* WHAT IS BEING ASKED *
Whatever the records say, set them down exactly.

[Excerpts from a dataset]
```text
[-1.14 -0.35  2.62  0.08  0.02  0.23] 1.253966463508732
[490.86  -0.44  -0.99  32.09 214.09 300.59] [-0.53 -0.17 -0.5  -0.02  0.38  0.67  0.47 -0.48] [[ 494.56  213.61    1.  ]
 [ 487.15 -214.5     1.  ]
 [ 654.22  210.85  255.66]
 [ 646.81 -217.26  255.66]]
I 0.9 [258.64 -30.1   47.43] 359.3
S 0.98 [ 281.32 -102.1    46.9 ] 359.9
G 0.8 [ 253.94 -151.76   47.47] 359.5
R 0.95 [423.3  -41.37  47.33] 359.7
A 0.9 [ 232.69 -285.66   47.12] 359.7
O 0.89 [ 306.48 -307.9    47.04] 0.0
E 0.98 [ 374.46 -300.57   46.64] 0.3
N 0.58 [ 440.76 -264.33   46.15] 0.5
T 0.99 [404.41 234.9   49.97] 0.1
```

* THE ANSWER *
```text
[-1.14 -0.35  2.62  0.08  0.02  0.23] 1.253966463508732
[490.86  -0.44  -0.99  32.09 214.09 300.59] [-0.53 -0.17 -0.5  -0.02  0.38  0.67  0.47 -0.48] [[ 494.56  213.61    1.  ]
 [ 487.15 -214.5     1.  ]
 [ 654.22  210.85  255.66]
 [ 646.81 -217.26  255.66]]
I 0.9 [258.64 -30.1   47.43] 359.3
S 0.98 [ 281.32 -102.1    46.9 ] 359.9
G 0.8 [ 253.94 -151.76   47.47] 359.5
R 0.95 [423.3  -41.37  47.33] 359.7
A 0.9 [ 232.69 -285.66   47.12] 359.7
O 0.89 [ 306.48 -307.9    47.04] 0.0
E 0.98 [ 374.46 -300.57   46.64] 0.3
N 0.58 [ 440.76 -264.33   46.15] 0.5
T 0.99 [404.41 234.9   49.97] 0.1
```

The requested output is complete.